Hong Kong's best restaurants: Australia's finest chefs are dazzling the Northeast Asian food scene

By Amy Cooper
Updated
Belon Restaurant, Hong Kong.

Belon Restaurant, Hong Kong.Credit: Callaghan Walsh

Each step leading to the first floor of Maison Libanaise is daubed in toybox shades of bright pink, red, blue, turquoise, orange. It's the prettiest way to cross borders from street-level Hong Kong's jumble and jostle into rustic Lebanon.

You might have had dim sum for breakfast, but here you'll savour the warm, spicy flavours of the Middle East; zhoug and zaatar; baba ganoush and hummus and all the while the aroma of pita bread baking in the wood stone oven downstairs.
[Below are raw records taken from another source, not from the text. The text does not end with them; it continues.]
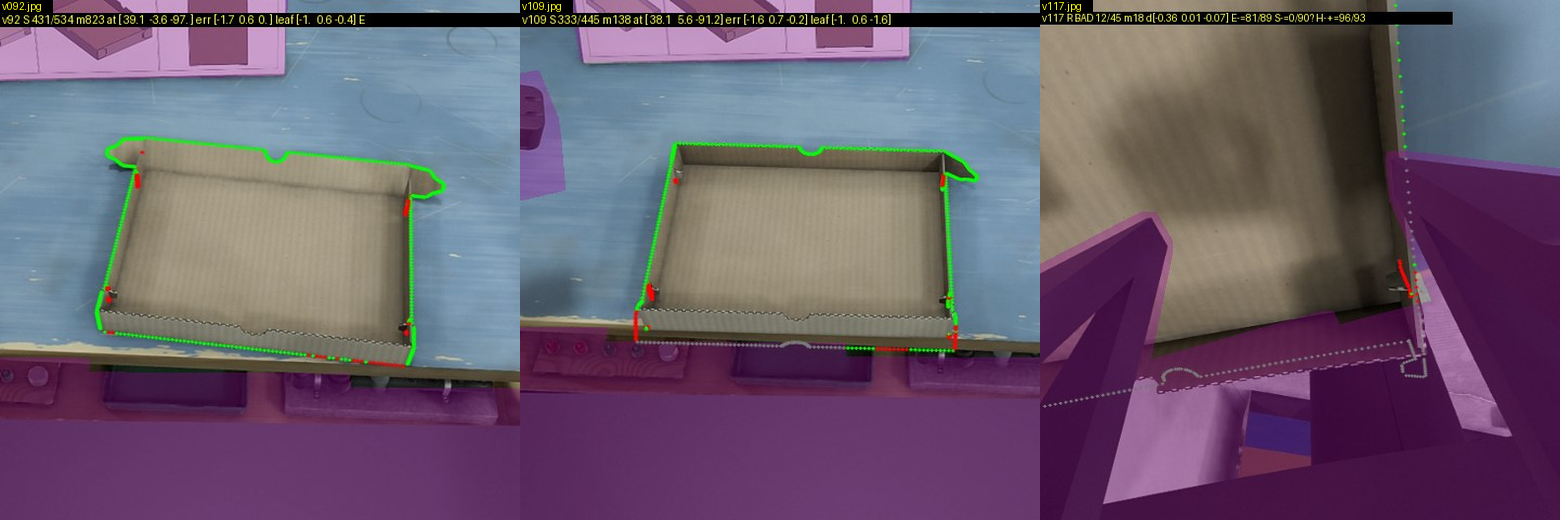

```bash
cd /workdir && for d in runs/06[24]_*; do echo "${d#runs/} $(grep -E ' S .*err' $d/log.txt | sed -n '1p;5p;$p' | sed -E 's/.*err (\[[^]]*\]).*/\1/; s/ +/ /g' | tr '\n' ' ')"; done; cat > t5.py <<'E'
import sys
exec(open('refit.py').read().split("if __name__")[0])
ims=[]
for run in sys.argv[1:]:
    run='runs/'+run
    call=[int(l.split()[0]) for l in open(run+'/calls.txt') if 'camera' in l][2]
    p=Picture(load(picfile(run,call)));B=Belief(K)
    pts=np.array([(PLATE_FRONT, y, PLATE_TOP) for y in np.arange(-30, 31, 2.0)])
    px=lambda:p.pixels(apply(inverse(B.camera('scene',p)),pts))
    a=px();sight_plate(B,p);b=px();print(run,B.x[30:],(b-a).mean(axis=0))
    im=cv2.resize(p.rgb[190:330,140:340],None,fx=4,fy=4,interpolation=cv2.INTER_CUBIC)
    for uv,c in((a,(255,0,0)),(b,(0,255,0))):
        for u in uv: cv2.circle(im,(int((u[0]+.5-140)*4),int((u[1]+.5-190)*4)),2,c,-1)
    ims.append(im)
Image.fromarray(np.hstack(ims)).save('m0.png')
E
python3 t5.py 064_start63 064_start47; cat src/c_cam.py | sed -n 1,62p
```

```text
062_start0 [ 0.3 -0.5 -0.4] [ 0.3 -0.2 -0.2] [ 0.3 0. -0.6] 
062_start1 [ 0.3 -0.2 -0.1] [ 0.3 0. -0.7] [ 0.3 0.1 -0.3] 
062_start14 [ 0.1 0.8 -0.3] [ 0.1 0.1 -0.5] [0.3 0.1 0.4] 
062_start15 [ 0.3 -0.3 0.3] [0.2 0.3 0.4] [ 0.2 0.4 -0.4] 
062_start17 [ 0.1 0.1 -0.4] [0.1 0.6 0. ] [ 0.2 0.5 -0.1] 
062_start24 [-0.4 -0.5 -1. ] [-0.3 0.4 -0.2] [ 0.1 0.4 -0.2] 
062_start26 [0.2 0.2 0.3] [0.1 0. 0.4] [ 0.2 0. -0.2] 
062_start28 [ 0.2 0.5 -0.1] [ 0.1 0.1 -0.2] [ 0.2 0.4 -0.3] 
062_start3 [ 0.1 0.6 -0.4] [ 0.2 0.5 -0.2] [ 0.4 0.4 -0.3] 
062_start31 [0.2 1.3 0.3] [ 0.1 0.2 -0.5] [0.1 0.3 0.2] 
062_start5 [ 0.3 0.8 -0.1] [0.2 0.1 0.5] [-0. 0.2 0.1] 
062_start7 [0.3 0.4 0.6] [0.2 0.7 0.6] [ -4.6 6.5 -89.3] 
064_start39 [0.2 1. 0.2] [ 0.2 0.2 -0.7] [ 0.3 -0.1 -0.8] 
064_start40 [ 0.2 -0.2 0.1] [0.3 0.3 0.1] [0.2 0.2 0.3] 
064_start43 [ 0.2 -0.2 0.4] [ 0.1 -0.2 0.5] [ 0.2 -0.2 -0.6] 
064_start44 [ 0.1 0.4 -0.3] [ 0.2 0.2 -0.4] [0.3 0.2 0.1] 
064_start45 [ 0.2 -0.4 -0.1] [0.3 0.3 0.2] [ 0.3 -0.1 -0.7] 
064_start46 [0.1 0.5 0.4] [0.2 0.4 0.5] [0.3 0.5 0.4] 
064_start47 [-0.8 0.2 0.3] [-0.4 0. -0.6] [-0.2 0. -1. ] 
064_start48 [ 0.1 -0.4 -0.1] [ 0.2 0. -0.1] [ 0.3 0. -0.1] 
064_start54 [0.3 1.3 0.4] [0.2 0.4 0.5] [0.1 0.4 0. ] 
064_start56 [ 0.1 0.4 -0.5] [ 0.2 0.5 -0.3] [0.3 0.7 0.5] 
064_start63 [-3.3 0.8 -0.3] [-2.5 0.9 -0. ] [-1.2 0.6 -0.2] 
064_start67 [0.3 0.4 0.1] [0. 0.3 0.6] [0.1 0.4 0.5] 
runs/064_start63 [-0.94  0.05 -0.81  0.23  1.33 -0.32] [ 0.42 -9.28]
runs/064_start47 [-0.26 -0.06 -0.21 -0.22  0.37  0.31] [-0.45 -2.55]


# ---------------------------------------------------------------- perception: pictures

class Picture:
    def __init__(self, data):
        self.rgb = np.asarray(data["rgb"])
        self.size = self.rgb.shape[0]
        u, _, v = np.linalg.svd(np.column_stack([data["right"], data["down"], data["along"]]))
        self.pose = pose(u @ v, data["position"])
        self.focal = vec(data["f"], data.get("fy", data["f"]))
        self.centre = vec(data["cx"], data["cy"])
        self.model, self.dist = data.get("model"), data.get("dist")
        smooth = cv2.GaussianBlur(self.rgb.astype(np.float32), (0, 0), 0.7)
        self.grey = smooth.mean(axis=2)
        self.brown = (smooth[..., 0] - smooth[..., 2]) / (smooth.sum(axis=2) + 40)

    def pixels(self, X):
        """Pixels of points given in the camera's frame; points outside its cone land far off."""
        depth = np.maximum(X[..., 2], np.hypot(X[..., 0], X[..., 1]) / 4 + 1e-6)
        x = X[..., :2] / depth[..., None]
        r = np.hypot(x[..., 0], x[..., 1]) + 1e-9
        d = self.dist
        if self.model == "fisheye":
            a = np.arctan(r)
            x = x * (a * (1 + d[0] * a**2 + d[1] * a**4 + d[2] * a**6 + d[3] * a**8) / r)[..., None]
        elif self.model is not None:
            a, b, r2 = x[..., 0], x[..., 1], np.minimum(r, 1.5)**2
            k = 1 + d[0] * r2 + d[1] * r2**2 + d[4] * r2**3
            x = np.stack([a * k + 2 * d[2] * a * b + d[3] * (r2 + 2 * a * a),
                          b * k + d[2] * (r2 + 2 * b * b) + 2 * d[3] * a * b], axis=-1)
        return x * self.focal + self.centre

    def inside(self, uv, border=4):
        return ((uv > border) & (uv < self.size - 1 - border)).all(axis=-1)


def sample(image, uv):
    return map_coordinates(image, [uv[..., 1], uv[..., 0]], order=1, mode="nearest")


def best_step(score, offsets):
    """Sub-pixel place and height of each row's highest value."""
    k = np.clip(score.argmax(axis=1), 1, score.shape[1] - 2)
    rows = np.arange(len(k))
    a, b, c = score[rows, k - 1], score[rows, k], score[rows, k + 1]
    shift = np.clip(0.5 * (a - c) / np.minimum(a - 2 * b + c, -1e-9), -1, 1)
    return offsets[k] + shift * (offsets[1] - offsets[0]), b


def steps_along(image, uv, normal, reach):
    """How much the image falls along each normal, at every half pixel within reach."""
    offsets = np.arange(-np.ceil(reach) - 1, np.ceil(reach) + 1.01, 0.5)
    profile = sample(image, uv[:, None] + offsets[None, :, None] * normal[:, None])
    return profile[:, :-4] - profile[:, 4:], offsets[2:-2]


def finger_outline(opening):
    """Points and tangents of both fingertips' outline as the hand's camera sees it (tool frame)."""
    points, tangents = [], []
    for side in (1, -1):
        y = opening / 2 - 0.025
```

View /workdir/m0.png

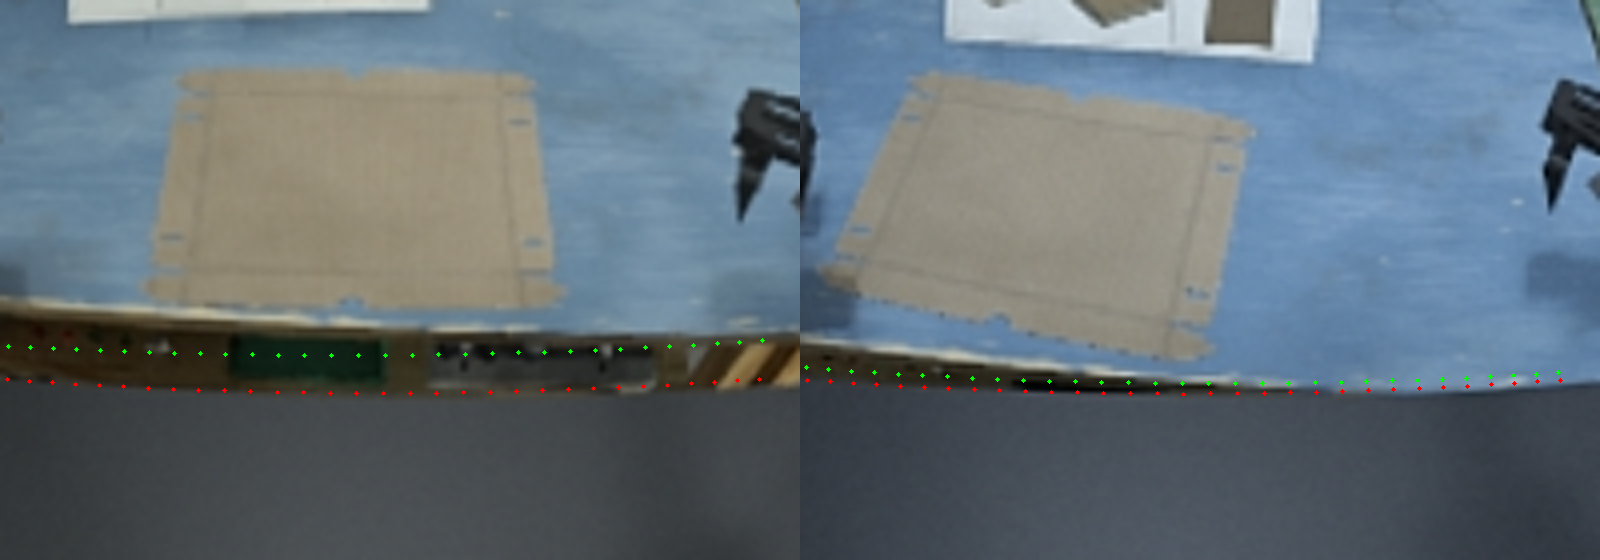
In the middle of it all is a chef who is neither Chinese nor Lebanese. James Harrison is from Melbourne, and like so many Australians, he's most at home where cultures intersect.

Carbone Restaurant, Hong Kong.

Carbone Restaurant, Hong Kong.Credit: Callaghan Walsh

He's in a vanguard of young, talented Australian chefs clustered around the cool SoHo area in Hong Kong Island's Central district, turning everything they touch to culinary gold. Name a restaurant that's hot right now, and it's more than likely you'll find an Australian chef behind the pans. A food safari through their various speciality restaurants adds another chapter to Hong Kong's vast compendium of foodie adventures.

We start at Maison Libanaise, on Shelley Street, next to the famous Mid Levels escalator and amid the hip stores, coffee shops, galleries, street food stalls and miscellaneous intoxicating clutter of Central. It's inspired by a traditional Lebanese house and clearly one owned by a wine buff, as the entire wall is lined with the best Lebanese drops. Grab this opportunity to explore an ancient and excellent region that's underrepresented in Australia. Once you've fallen for a deep, brooding Chateau Musar Rouge 2000 or a crisp Chateau St Thomas Obeidy, made with the region's native grapes, you'll either be seeking out a supplier or planning your next jaunt to Lebanon's Bekaa Valley.

Save some love for the solids, though, because Maison Libanaise encourages you to be promiscuous. Favourites are swiftly chosen and then supplanted as you explore the share-style menu of hot and cold mezze plates and "something bigger" dishes. Initially I'm devoted to the pan-fried, honey-glazed haloumi with its soft, sweet doonah of dates, then swayed by the pungent heat of spicy harissa roasted cauliflower, then the creamy/sharp delights of the sole fillet en papillotte, smothered in tahini and fried almonds and baked in sumac and lemon. Then Harrison blows away all our previous allegiances by bringing out a showstopper of a cheesecake, made with labneh and honey.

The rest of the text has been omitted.